Keith Christiansen commented further on the painting’s subject matter and importance: “In the Gospel of John (4:5–42) we read of Jesus coming to Samaria and, wearied, sitting near Jacob’s well. A woman comes to draw water. He asks her for a drink. She is surprised that a Jew would even speak to a Samaritan, upon which Jesus responds, ‘If thou knewest the gift of God, and who it is that saith to thee, Give me to drink, thou wouldest have asked of him, and he would have given thee living water.’ She does not understand, as he has nothing with which to draw water. Is he greater than Jacob, who gave them the well? ‘Whosoever drinketh of this water shall thirst again,’ explains Jesus. ‘But whosoever drinketh of the water that I shall give him shall never thirst.’ This is the moment Guercino depicts. Christ gestures to the well, his serene face turned towards the woman, who is entranced by what she hears. But she has not yet understood, and her face is one of rapt fascination.

“The bit of landscape behind them—the tree—serves to set the scene and offer a counterpoint to their closeness to the picture plane. We seem to overhear this conversation and are situated just the other side of the well—perhaps hidden by some tree or shrub, since the two figures are unaware of our presence. But we hear their words and we too are enraptured by this momentous encounter.”

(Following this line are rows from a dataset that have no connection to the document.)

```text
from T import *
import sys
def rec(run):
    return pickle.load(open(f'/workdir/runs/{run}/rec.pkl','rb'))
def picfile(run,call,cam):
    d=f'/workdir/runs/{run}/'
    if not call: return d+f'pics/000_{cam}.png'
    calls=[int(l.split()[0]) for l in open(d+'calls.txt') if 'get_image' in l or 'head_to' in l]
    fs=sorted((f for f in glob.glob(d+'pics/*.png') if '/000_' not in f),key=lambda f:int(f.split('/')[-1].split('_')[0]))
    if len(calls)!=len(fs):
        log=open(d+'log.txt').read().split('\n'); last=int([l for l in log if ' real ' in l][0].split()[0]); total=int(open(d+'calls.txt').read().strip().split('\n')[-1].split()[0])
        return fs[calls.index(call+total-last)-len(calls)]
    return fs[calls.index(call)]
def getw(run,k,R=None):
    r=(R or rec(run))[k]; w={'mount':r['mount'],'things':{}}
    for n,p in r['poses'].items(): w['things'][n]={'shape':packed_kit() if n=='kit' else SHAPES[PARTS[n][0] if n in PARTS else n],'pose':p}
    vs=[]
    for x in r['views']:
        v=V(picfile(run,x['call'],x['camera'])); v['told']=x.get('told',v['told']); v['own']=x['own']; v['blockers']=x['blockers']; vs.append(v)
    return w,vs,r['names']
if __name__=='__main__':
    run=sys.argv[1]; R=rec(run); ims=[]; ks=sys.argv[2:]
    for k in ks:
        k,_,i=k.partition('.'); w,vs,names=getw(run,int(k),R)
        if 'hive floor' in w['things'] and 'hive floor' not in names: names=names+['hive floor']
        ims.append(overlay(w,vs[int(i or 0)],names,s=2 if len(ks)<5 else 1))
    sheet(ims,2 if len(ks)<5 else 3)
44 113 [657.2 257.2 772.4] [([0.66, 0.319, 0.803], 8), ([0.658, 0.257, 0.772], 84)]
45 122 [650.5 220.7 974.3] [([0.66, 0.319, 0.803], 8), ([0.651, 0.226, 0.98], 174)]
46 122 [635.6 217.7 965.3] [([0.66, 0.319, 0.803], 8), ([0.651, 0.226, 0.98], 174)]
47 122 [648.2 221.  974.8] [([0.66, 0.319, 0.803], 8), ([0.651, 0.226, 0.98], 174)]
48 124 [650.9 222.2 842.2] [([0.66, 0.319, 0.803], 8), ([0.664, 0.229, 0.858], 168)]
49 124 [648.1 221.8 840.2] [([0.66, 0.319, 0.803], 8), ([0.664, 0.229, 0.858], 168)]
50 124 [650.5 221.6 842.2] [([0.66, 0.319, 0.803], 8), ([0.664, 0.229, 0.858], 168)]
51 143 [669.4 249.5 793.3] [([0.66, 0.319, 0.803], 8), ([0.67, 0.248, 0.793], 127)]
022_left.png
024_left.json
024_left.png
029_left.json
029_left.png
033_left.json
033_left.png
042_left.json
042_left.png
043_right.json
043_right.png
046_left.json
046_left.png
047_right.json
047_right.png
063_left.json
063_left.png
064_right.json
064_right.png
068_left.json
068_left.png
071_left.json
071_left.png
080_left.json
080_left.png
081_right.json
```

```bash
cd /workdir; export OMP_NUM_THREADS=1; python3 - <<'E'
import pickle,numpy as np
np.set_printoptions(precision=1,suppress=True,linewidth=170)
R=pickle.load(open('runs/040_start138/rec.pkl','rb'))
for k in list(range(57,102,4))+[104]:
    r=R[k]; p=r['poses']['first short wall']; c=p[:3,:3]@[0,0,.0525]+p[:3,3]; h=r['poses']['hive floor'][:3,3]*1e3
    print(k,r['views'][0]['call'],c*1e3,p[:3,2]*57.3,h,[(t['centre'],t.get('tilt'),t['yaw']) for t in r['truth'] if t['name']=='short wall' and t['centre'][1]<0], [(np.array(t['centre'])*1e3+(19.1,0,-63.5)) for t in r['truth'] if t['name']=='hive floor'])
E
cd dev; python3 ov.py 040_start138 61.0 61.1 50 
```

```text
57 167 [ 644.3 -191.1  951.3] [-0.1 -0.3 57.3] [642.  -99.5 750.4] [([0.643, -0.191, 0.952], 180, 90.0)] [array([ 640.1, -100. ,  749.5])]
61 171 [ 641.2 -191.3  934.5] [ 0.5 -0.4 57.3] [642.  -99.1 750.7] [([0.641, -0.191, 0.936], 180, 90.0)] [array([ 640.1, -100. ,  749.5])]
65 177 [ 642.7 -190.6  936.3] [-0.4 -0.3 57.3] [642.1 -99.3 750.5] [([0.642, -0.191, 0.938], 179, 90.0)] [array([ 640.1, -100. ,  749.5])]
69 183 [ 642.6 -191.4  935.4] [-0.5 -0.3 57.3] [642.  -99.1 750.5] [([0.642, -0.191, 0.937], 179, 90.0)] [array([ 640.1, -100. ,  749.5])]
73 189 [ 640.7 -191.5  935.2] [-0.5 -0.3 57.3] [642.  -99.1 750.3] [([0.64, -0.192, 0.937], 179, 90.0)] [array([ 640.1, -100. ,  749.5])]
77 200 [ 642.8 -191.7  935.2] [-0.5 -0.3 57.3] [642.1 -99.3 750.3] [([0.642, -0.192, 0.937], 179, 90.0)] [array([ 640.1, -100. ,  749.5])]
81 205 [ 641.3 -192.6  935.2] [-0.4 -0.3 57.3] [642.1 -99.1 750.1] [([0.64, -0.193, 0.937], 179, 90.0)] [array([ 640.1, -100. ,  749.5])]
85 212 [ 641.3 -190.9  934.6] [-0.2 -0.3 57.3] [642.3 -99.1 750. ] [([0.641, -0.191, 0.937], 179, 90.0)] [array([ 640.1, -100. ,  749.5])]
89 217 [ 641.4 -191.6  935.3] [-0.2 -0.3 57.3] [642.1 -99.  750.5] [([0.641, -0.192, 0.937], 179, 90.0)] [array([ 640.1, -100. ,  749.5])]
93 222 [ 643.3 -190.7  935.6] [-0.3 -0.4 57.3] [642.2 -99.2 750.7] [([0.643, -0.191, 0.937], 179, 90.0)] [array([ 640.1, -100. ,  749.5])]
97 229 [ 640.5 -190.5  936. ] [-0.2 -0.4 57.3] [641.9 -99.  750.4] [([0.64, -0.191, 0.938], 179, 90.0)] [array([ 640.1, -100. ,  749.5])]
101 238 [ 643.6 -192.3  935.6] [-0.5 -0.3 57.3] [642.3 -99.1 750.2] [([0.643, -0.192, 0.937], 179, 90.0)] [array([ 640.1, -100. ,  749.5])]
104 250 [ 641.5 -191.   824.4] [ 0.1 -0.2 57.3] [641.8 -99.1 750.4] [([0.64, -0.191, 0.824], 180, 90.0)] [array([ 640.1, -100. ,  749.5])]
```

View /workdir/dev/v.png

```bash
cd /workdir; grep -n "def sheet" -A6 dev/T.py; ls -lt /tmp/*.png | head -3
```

Mr. Christiansen concluded: “This is the brilliance of the picture, which unfolds before us and engages us in the same way as the description of an encounter and dialogue in a great novel. For we have moved from a staged drama to a narrative of psychological penetration.”

Guercino

Giovanni Francesco Barbieri (1591–1666)—known by his nickname Guercino (literally “squinter”) because he was cross-eyed—was born in the northern Italian town of Cento, near Bologna and Ferrara. Although he received his early training with local artists, he was largely self-taught. His early work was marked by an astonishing naturalism and ability to convey the expressive power of the human figure. He admired the Bolognese painter Ludovico Carracci, who in 1617 wrote a letter praising the young man from Cento “who paints with remarkable invenzione. He is a great draftsman and a terrific colorist: he is a phenomenon of nature and a true miracle who dumbfounds everyone who sees his works. . . even the top painters are awestruck.” The following year Guercino visited Venice, honing his talent as a colorist by studying the works of Titian and other Venetian painters.

Guercino won the attention of several important patrons, among them Cardinal Alessandro Ludovisi, archbishop of Bologna, and Cardinal Jacopo Serra, the papal legate to Ferrara. In 1619, Guercino informed Ferdinando Gonzaga, duke of Mantua, that he could not accept a commission from him without the permission of Serra, for whom he was occupied producing a number of paintings, including the Metropolitan Museum’s Samson Captured by the Philistines and The Return of the Prodigal Son (in the Kunsthistorisches Museum, Vienna). The Kimbell’s Christ and the Woman of Samaria was painted during the same remarkably creative and productive period, perhaps for Ludovisi (later Pope Gregory XV, whom Guercino followed to Rome) or for Serra. In Rome, where he remained from 1621 until 1623, Guercino painted influential works that would have great impact on the development of Roman Baroque painting. On his return to Cento, he developed a classicizing style with a lighter, clearer palette and more lucid and restrained compositions.

Guercino moved to Bologna in 1642, becoming the leading painter of that city following the death of Guido Reni. Although he turned down invitations to the courts of England and France, he maintained a prolific career, producing paintings for an international clientele including King Charles I of England. Guercino died in 1666 in Bologna. He left an impressive legacy of nearly 400 paintings and well over 1,000 drawings that demonstrate his extraordinary powers of invention.